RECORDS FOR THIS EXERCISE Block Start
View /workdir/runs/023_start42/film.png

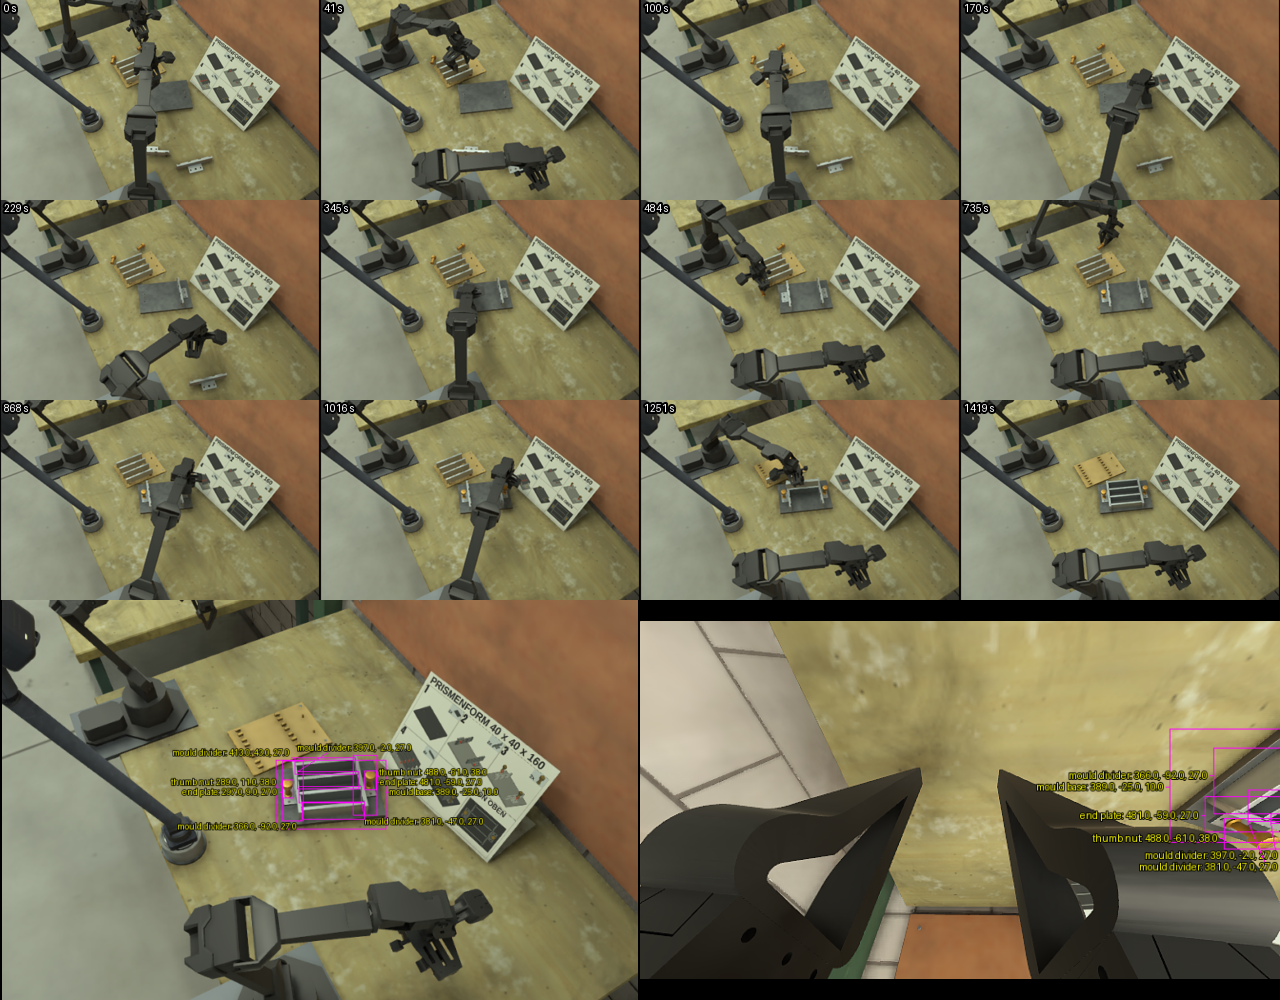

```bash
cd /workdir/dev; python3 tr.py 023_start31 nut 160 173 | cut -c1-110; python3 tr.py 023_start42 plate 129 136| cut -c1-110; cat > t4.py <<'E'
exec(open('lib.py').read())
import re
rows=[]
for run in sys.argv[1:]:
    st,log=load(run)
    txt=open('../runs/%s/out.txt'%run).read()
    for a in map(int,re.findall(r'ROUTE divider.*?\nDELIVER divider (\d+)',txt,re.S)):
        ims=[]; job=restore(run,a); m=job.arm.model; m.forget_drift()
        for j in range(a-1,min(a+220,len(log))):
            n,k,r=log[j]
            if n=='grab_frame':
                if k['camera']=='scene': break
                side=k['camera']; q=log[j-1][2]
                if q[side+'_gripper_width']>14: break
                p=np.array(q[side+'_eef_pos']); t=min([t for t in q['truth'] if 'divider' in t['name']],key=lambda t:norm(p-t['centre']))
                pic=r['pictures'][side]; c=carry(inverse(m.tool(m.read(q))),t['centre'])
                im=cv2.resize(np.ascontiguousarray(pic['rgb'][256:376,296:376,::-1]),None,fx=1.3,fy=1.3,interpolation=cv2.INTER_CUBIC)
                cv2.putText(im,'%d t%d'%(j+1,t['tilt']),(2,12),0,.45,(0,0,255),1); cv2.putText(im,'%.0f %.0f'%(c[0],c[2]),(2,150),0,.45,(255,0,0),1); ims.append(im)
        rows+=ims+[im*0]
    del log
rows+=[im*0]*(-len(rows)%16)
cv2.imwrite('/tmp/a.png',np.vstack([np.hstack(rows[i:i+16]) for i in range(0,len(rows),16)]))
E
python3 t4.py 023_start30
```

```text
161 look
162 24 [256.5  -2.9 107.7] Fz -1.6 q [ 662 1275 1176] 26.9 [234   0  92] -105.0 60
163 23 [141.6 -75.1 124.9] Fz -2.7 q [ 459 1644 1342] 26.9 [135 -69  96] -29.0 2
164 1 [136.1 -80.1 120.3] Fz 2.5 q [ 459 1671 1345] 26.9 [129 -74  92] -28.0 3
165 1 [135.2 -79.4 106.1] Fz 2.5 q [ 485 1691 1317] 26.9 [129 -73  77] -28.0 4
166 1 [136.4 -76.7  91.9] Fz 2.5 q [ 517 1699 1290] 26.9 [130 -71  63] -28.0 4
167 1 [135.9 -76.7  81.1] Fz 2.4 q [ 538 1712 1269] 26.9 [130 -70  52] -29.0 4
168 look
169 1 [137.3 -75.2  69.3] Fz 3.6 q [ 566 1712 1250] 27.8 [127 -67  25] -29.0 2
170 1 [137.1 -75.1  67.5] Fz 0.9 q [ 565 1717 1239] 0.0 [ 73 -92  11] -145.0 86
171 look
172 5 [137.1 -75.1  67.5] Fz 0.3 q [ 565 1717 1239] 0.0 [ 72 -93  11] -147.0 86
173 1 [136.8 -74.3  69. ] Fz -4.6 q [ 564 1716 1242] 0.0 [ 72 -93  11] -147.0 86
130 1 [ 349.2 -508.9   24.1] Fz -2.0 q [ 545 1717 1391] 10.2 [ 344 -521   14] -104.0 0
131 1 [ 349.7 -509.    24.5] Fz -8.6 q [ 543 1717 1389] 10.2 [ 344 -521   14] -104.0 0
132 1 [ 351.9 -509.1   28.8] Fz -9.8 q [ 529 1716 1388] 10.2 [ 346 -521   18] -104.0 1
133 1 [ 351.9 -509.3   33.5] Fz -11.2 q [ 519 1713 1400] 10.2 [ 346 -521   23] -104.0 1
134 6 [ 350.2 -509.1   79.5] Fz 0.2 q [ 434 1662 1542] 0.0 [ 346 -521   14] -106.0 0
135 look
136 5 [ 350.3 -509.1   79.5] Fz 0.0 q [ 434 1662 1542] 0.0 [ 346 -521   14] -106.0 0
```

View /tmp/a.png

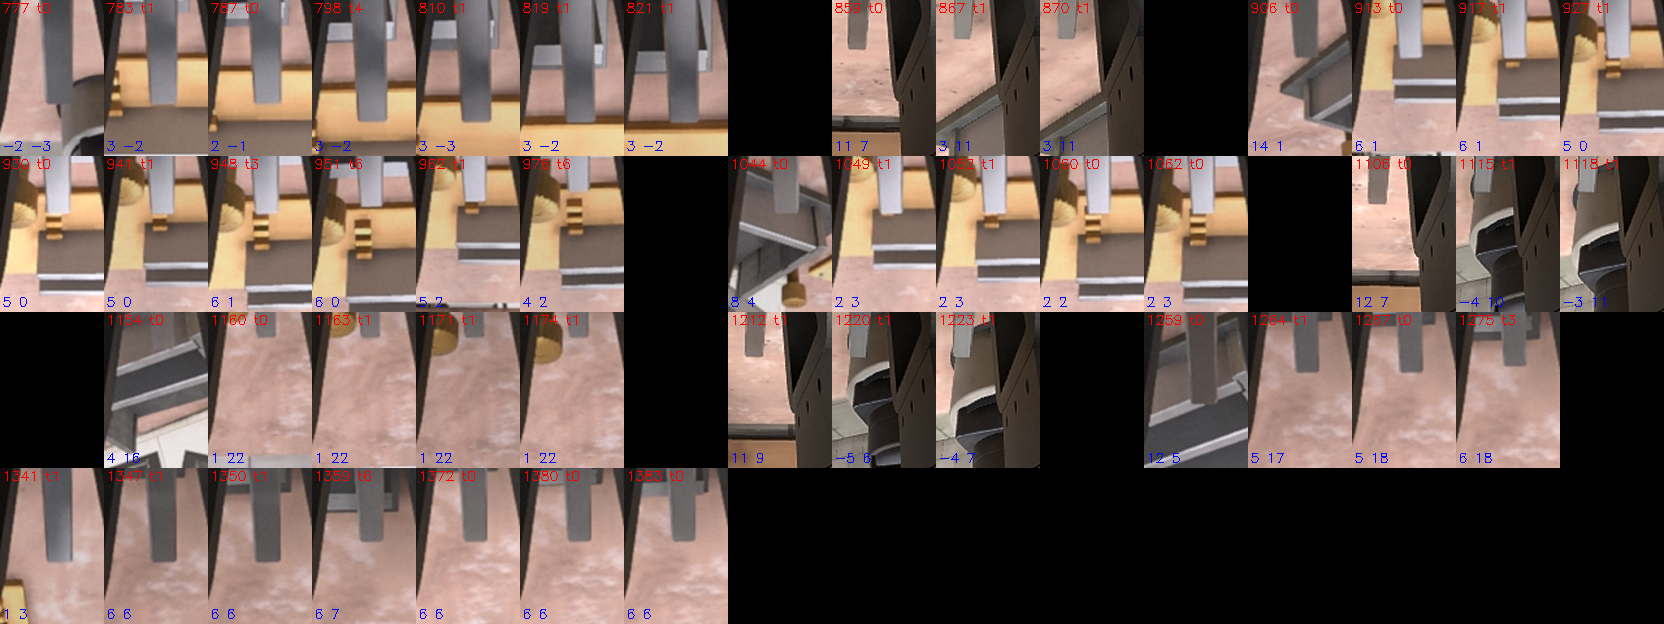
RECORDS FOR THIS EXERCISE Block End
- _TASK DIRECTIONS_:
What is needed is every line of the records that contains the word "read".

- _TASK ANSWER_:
exec(open('lib.py').read())
    txt=open('../runs/%s/out.txt'%run).read()
                pic=r['pictures'][side]; c=carry(inverse(m.tool(m.read(q))),t['centre'])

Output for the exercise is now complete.